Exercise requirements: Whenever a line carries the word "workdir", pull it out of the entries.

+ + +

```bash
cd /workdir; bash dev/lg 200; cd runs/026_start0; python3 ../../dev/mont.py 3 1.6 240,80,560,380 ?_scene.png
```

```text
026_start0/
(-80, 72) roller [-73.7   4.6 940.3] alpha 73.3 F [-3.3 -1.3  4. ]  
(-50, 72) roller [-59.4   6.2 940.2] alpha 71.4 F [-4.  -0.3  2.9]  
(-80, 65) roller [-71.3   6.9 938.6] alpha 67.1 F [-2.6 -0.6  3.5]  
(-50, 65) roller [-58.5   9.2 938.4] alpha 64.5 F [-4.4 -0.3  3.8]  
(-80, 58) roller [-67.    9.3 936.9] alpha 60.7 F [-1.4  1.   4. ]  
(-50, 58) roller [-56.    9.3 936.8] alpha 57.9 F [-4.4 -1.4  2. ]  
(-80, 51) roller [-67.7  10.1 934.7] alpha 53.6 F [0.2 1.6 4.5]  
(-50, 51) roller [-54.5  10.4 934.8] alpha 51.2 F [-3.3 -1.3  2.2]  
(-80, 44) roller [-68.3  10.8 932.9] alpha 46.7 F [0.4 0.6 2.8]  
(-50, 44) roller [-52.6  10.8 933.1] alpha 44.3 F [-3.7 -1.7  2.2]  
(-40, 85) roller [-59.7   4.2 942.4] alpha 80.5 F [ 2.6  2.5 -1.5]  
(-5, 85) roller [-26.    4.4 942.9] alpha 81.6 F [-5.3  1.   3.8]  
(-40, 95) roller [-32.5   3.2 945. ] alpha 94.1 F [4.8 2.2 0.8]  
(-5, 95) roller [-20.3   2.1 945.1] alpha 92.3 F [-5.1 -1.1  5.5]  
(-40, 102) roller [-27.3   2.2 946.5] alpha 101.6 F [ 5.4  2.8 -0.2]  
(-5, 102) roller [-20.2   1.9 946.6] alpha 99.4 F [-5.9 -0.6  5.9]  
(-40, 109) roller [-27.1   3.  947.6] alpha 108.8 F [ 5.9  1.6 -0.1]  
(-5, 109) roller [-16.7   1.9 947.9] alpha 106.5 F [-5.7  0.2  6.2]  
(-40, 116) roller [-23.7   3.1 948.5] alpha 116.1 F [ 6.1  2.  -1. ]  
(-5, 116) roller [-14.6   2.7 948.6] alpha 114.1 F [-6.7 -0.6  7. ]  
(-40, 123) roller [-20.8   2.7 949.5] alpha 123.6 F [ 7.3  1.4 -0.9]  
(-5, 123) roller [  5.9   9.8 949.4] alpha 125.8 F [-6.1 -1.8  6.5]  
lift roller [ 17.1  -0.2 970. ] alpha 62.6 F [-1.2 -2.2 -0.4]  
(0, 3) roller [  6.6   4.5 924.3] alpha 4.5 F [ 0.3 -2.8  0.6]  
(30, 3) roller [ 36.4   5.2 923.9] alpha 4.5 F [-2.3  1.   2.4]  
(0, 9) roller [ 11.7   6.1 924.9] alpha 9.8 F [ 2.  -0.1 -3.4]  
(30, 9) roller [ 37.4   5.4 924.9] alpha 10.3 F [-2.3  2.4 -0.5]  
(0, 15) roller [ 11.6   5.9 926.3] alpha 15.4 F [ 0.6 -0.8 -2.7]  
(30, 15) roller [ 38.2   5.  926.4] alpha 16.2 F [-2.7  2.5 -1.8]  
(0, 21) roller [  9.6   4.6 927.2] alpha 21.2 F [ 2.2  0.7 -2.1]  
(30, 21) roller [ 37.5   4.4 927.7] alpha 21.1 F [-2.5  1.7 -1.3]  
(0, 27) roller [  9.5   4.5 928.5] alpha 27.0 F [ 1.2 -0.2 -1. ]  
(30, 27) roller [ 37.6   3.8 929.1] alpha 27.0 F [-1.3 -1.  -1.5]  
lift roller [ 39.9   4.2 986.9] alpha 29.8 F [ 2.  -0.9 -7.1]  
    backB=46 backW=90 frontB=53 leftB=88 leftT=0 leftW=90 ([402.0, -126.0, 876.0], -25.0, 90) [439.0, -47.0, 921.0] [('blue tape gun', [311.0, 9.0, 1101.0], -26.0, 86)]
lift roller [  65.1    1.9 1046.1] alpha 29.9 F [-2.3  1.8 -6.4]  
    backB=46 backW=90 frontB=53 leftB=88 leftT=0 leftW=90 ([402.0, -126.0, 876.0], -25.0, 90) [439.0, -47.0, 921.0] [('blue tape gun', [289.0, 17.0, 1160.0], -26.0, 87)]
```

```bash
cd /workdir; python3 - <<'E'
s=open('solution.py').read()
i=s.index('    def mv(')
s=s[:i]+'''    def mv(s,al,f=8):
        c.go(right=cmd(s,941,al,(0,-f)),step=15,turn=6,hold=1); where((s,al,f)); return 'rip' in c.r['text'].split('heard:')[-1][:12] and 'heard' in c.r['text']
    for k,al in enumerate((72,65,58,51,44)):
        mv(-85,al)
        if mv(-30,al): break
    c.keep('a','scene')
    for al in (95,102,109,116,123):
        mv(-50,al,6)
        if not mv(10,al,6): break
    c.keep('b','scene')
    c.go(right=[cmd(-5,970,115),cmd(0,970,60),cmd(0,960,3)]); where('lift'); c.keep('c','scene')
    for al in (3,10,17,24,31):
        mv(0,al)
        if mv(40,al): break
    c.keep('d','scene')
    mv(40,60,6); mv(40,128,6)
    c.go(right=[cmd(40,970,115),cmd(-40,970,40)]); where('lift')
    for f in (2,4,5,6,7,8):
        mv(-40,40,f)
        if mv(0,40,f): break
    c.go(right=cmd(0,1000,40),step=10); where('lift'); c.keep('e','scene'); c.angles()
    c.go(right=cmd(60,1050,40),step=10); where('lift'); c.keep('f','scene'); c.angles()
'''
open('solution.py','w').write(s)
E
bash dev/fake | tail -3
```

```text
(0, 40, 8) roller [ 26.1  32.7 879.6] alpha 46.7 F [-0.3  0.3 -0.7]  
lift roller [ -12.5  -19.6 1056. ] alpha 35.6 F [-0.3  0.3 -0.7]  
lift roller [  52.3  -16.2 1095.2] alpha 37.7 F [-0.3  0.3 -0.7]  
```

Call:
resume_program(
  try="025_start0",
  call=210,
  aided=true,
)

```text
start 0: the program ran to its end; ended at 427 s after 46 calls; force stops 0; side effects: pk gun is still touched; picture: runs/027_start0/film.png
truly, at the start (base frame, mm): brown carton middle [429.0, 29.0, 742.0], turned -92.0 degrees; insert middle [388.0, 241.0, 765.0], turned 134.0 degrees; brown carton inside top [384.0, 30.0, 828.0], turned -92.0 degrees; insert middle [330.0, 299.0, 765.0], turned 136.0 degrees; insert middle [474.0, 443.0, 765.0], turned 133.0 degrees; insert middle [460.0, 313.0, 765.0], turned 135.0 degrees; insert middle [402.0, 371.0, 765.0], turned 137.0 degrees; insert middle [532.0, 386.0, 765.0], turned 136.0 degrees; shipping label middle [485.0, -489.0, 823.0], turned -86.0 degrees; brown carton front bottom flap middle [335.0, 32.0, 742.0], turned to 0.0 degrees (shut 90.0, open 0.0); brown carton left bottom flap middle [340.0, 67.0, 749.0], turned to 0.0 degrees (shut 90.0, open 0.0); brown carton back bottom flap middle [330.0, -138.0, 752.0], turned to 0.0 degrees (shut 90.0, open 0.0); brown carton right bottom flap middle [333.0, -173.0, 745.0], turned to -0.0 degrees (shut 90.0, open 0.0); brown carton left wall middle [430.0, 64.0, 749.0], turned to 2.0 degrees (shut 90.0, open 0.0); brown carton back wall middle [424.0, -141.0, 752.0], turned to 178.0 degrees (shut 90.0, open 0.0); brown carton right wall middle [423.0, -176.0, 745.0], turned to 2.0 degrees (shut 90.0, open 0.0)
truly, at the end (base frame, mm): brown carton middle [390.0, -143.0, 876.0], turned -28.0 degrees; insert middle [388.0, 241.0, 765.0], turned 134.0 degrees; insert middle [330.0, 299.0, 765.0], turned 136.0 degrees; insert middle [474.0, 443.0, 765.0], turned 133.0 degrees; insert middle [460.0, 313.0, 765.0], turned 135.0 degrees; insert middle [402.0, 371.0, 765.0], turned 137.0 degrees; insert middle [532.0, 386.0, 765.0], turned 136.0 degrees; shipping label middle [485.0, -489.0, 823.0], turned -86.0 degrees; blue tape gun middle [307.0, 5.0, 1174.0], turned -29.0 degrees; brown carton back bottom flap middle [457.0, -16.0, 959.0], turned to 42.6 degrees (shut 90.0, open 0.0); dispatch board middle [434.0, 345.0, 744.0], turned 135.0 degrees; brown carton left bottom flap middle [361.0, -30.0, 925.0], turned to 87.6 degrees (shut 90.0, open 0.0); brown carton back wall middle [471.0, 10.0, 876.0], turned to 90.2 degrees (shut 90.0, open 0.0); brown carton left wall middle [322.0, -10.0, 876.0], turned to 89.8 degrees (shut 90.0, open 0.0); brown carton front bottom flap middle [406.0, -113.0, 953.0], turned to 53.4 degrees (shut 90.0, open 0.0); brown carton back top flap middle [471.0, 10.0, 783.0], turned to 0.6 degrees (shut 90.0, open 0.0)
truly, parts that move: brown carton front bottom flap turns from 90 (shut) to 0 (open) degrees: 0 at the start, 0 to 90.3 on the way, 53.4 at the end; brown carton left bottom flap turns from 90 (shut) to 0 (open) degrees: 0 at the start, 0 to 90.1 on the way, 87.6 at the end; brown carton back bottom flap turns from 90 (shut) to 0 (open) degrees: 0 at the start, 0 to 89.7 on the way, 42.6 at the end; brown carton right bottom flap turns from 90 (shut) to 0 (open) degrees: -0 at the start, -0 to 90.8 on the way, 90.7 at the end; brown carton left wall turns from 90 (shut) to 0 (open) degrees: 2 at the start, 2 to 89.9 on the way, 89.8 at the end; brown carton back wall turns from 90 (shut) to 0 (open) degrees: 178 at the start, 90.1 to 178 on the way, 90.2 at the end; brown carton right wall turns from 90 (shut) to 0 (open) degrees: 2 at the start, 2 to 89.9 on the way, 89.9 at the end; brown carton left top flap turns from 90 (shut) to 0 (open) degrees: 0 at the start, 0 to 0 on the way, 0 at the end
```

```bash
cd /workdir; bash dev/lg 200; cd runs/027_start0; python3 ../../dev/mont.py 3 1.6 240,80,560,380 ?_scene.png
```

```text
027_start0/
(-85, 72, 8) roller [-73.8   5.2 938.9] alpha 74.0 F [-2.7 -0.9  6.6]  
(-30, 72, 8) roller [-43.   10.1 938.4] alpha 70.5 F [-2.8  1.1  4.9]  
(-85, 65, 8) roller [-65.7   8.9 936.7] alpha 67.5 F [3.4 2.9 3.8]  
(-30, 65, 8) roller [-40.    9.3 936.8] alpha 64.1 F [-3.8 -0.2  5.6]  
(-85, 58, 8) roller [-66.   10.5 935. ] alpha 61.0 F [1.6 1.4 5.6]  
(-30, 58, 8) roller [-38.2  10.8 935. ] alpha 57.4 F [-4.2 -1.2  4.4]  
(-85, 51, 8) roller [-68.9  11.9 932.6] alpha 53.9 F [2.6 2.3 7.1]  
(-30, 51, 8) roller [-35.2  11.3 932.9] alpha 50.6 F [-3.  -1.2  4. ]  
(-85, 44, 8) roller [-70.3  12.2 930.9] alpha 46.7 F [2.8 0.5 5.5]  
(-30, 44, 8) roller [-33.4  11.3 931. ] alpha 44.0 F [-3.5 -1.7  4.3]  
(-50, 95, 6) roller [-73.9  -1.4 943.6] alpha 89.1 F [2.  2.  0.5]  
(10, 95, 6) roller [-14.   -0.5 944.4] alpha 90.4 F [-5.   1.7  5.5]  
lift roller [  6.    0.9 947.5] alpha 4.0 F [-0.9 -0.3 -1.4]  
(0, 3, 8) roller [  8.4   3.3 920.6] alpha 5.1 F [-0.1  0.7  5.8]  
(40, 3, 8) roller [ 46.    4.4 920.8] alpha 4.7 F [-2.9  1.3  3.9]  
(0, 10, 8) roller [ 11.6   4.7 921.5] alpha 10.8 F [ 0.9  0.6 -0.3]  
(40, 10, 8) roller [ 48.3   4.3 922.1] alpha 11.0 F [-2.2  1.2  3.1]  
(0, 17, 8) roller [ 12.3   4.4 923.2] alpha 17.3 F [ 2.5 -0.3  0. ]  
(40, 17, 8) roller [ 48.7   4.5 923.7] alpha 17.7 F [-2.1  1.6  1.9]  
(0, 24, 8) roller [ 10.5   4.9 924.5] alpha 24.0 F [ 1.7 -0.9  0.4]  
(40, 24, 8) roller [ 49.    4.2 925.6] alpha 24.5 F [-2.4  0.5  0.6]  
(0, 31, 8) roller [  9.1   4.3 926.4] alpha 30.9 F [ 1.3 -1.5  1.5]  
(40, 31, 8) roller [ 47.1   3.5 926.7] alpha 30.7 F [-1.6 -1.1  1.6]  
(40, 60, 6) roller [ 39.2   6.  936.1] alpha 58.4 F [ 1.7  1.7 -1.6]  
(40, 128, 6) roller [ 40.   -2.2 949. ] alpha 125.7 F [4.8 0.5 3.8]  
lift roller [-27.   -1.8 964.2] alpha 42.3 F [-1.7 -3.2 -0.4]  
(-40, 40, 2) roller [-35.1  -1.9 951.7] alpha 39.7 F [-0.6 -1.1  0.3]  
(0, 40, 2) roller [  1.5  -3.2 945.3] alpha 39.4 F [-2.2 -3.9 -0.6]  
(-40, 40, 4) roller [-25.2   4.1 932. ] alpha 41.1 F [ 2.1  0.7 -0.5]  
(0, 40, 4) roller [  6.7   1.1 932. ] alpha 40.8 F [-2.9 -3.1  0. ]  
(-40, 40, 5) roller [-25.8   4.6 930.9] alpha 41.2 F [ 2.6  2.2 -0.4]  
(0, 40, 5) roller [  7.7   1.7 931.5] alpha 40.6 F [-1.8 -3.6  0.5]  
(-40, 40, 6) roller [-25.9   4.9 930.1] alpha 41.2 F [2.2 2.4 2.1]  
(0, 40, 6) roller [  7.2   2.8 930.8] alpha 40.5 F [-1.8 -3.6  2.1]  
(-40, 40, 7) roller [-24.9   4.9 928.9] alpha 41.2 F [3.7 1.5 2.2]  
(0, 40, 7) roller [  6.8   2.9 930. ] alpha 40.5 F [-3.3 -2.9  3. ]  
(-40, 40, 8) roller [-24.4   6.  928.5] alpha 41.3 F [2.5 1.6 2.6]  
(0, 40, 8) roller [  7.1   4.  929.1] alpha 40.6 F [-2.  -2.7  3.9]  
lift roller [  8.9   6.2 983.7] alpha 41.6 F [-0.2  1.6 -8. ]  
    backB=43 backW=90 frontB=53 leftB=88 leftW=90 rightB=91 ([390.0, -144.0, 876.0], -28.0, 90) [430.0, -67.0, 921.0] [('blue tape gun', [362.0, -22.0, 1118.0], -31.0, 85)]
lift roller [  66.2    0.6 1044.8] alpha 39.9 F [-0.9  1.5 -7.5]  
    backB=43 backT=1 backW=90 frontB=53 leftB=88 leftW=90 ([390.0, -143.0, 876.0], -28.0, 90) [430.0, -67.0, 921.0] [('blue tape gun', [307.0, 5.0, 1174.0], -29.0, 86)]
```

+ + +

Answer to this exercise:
cd /workdir; bash dev/lg 200; cd runs/026_start0; python3 ../../dev/mont.py 3 1.6 240,80,560,380 ?_scene.png
cd /workdir; python3 - <<'E'
cd /workdir; bash dev/lg 200; cd runs/027_start0; python3 ../../dev/mont.py 3 1.6 240,80,560,380 ?_scene.png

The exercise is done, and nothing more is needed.